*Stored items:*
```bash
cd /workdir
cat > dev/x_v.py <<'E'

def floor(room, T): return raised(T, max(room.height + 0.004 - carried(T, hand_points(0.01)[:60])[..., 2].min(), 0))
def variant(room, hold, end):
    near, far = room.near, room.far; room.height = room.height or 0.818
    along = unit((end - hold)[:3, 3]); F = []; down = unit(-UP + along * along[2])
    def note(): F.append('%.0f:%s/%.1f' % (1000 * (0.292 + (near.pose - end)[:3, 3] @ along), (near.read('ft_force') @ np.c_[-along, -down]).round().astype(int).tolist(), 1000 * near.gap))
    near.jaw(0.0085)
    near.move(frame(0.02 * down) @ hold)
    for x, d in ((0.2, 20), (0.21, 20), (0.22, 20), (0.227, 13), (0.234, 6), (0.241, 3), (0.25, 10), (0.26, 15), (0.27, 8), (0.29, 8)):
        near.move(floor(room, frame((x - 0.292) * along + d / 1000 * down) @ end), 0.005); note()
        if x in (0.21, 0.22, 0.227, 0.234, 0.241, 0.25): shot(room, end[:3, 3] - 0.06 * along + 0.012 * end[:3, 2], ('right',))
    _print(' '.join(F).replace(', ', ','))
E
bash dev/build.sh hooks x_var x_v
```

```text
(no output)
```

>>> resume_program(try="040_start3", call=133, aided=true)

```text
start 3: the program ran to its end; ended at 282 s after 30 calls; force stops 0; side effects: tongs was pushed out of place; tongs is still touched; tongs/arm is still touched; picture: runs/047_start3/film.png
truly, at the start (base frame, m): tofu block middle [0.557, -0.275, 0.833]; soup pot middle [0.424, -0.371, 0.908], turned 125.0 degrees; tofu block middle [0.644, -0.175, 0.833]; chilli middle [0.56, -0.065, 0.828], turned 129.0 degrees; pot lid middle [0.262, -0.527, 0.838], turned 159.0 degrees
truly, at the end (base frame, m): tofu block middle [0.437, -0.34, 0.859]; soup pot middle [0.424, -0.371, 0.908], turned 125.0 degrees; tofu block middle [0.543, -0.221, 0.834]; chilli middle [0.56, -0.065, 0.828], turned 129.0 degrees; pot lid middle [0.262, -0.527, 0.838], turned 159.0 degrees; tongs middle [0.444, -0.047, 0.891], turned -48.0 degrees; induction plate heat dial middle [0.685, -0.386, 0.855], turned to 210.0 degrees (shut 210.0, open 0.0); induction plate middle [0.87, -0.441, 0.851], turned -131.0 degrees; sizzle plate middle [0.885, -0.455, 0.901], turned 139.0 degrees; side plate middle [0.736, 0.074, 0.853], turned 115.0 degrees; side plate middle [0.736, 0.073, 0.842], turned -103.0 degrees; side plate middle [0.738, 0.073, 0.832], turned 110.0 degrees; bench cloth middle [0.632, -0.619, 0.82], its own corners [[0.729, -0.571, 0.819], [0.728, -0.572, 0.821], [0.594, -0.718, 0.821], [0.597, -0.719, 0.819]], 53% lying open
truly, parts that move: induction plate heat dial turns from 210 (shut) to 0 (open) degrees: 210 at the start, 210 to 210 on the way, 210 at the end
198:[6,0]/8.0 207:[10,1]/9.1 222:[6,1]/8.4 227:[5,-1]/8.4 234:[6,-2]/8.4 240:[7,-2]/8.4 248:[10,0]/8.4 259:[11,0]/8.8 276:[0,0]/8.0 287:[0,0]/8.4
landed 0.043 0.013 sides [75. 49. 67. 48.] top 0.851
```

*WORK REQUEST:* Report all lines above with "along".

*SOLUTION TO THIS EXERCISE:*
    along = unit((end - hold)[:3, 3]); F = []; down = unit(-UP + along * along[2])
    def note(): F.append('%.0f:%s/%.1f' % (1000 * (0.292 + (near.pose - end)[:3, 3] @ along), (near.read('ft_force') @ np.c_[-along, -down]).round().astype(int).tolist(), 1000 * near.gap))
        near.move(floor(room, frame((x - 0.292) * along + d / 1000 * down) @ end), 0.005); note()
        if x in (0.21, 0.22, 0.227, 0.234, 0.241, 0.25): shot(room, end[:3, 3] - 0.06 * along + 0.012 * end[:3, 2], ('right',))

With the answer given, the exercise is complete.